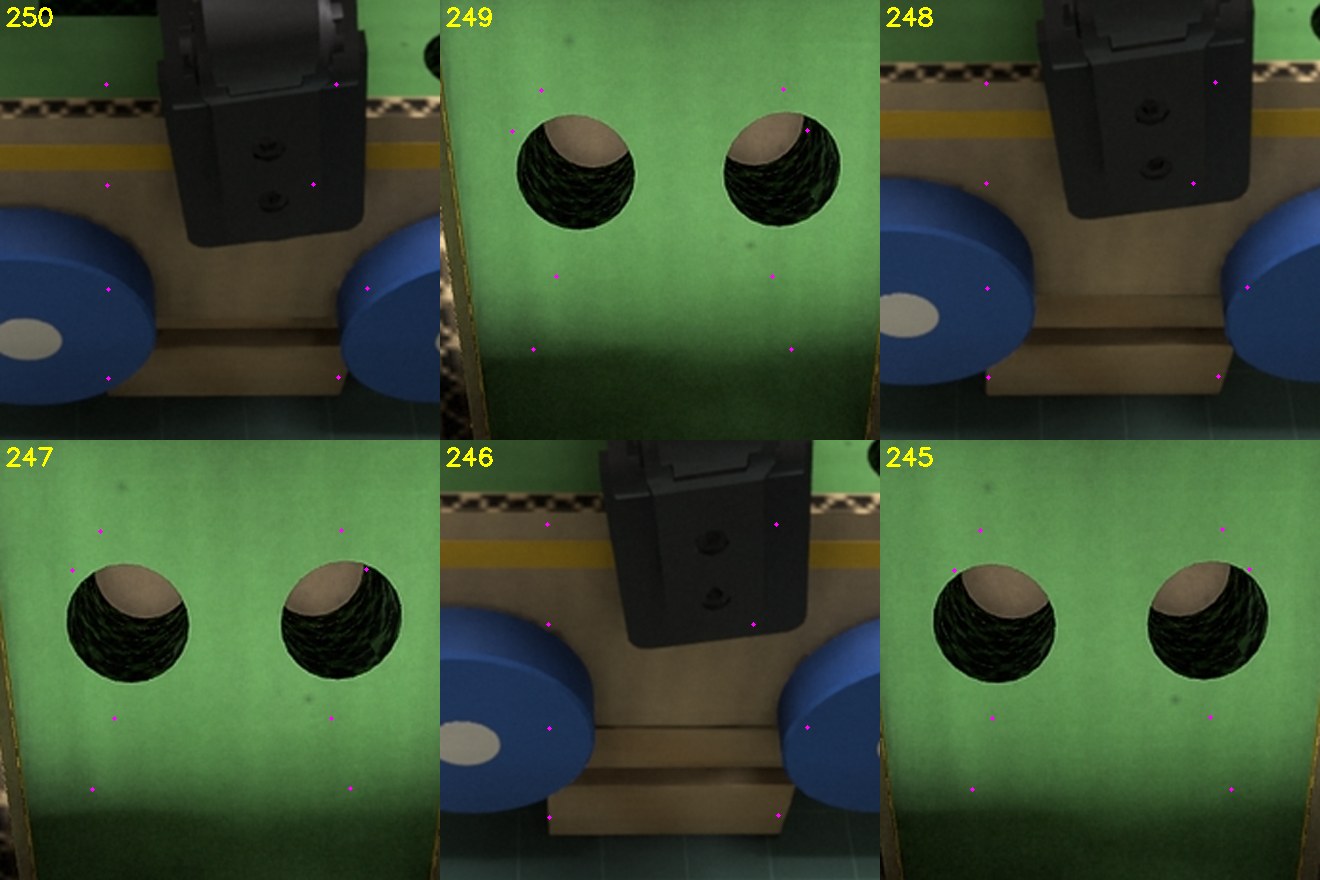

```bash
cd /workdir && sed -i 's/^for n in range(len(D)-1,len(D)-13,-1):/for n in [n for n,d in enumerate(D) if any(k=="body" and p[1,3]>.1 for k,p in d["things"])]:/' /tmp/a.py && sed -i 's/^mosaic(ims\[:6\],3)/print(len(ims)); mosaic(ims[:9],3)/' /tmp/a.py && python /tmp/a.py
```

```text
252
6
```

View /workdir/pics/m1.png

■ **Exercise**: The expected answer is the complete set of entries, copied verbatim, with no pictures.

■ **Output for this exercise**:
```bash
cd /workdir && sed -i 's/^for n in range(len(D)-1,len(D)-13,-1):/for n in [n for n,d in enumerate(D) if any(k=="body" and p[1,3]>.1 for k,p in d["things"])]:/' /tmp/a.py && sed -i 's/^mosaic(ims\[:6\],3)/print(len(ims)); mosaic(ims[:9],3)/' /tmp/a.py && python /tmp/a.py
```

```text
252
6
```

View /workdir/pics/m1.png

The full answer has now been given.